顾扬名眼中立刻掠过一丝委屈,嘴唇下意识地抿了抿,却没再坚持。
陈璋看得心头发软,用空着的那只手轻轻摸了摸他的额头,“听话。等医生来了,检查完,再问问他什么时候能喝水。”
顾扬名这才乖乖点了点头,任由陈璋用蘸了温水的无菌棉签,一点点润湿他干裂起皮的嘴唇。
清凉的水汽带来短暂的舒缓,顾扬名喉结动了动。
陈璋看着他这副虚弱又顺从的样子,低声说:“下午......我得去一趟公司。最近出了很多事,我必须去处理。”
这几天他几乎没怎么合眼,公司和医院两头跑,回家也只是匆匆换洗,睡觉也是在医院的陪护床上。
顾扬名闻言,眼神暗了暗,手指下意识勾住了陈璋的指尖。
他不想让陈璋走,一分一秒都不想。可一想到公司那些麻烦,都是因他、因顾玉山而起,他又什么挽留的话都说不出口,只能垂下眼睫,沉默着。
陈璋太了解他了,见他这副模样,就知道他心里又不高兴了,正想再安慰几句,病房的门被轻轻推开,护士带着主治医生走了进来。
医生和护士仔细地为顾扬名做了检查,测量了各项指标,询问了他醒来后的感受,又叮嘱了一些注意事项,比如暂时只能进食流质、注意休息、观察有无其他不适等,然后便离开了病房。
门轻轻合上,房间里恢复了安静。
顾扬名见人走了,主动开口,声音依旧有些虚弱:“我昏迷这两天......后面的事,怎么样了?”
陈璋在床边的椅子上坐下,如实说道:“具体的情况我也不太清楚,大部分都是秦年在和警方那边对接处理。”
“不过,顾玉山已经被正式逮捕了,涉嫌的罪名很多。现在你醒了,估计警察很快也会来找你做个详细的笔录,了解具体情况。”
说完,他才想起应该通知秦年一声,于是拿出手机,简短地发了个信息,告知顾扬名已经醒了。

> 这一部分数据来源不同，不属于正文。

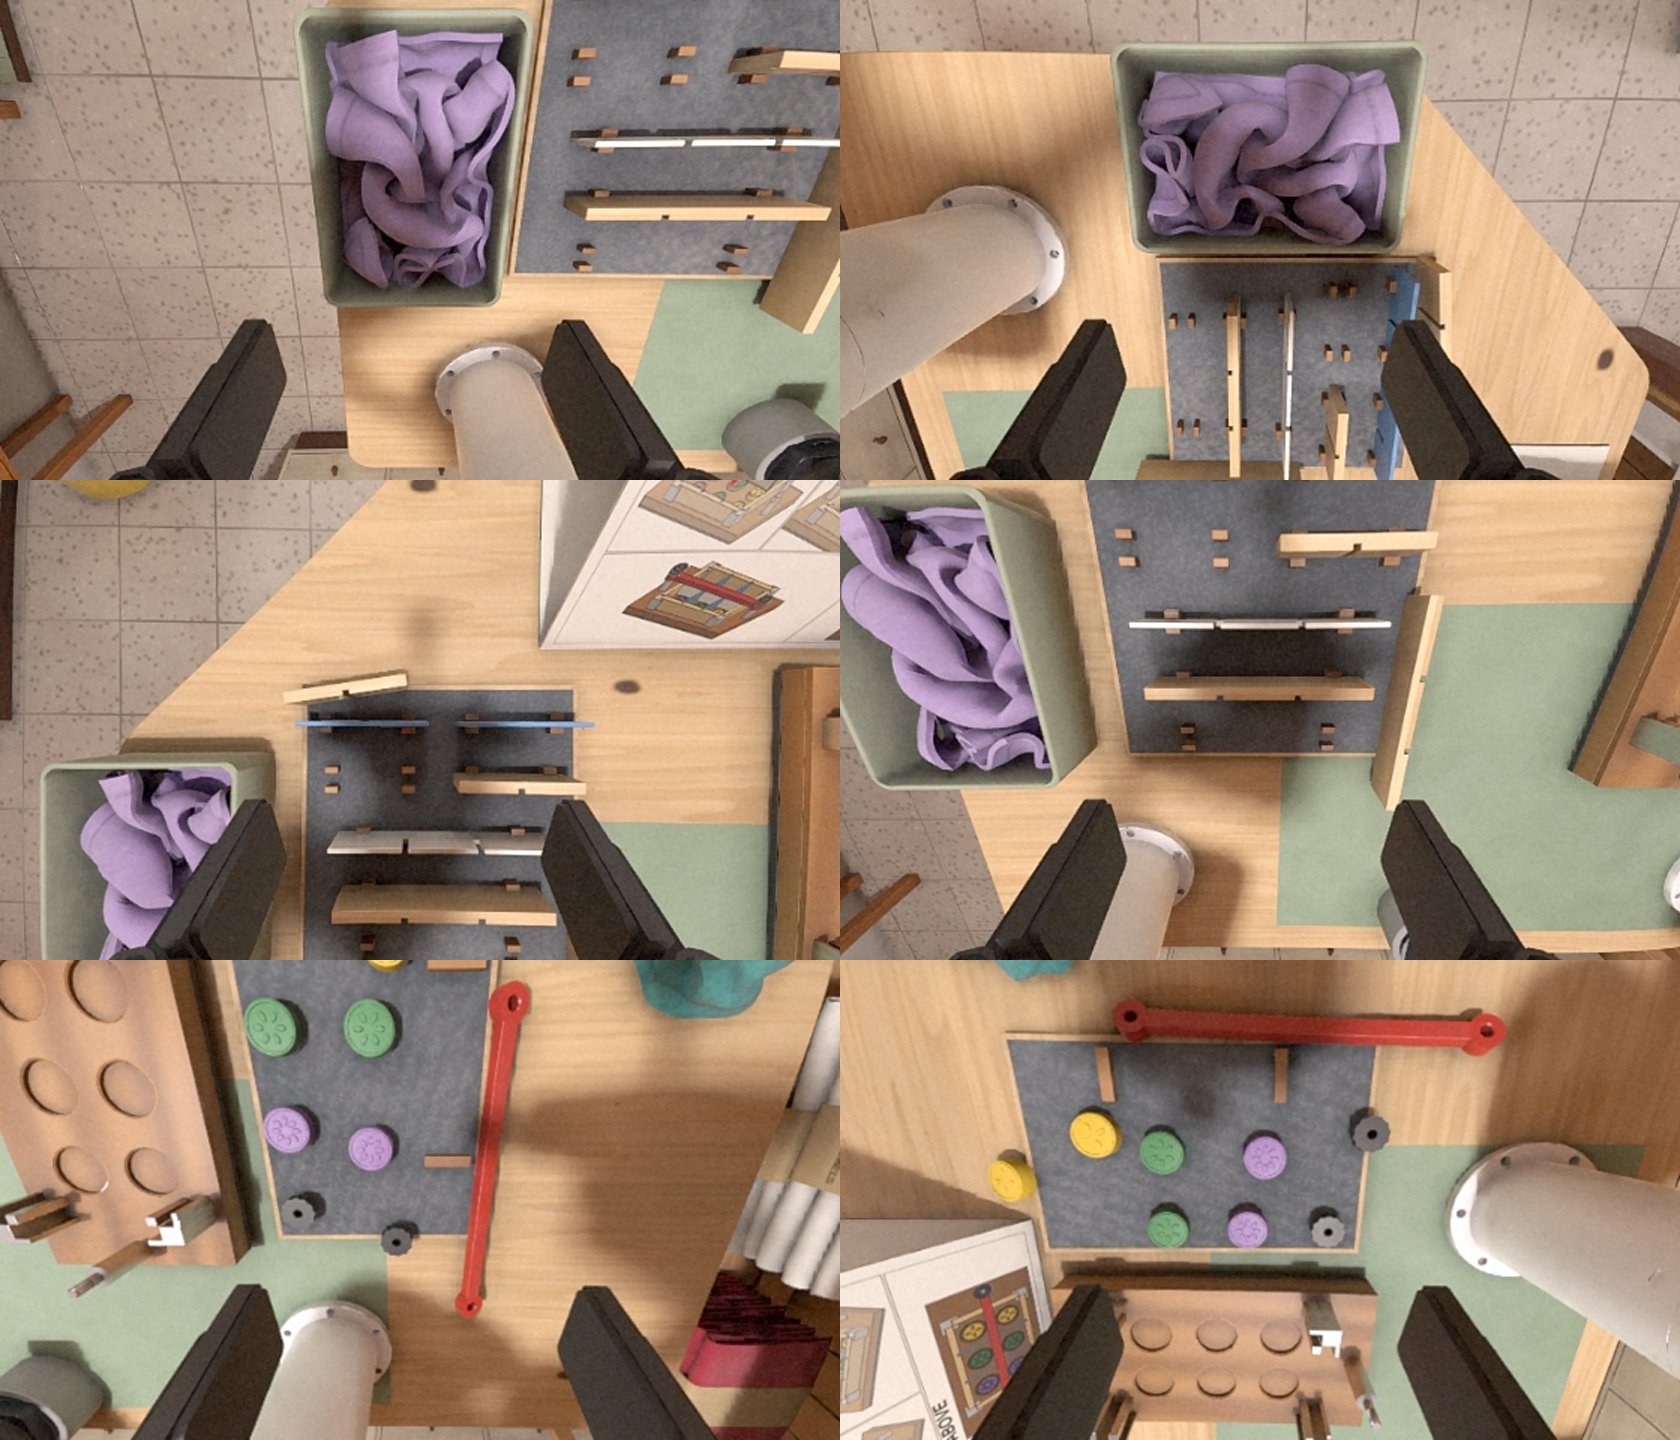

消息发出去,陈璋有些沉默,因为他有很多问题想问,可看着顾扬名苍白虚弱的脸,每一个问题都像是悬在嘴边,又被他硬生生咽了回去。
顾扬名也想开口解释,但是同样不知道怎么开口。
两人之间难得有些沉默,恰好病房门被敲响了。
陈璋起身去开门,门外站着的是刘善从。
这两天,刘善从确实帮了陈璋不少忙。陈璋本不愿麻烦别人,尤其是不太熟的人。
但刘善从毕竟是学医的,又在这家医院实习,陈璋想着多一个人总会方便一点。
甚至有好几次,陈璋忙得忘了吃饭,也是刘善从从医院食堂给他带了饭过来。
“陈璋,我给你带了午饭。”刘善从手里提着一个保温餐盒,目光下意识地往病房里看了一眼,正好对上病床上顾扬名投来的视线,他有些拘谨地点了点头。
陈璋接过餐盒,道谢:“谢谢。这两天麻烦你了。不过后面应该不用了,他醒了,我也能稍微松口气,不用一直守在这儿。”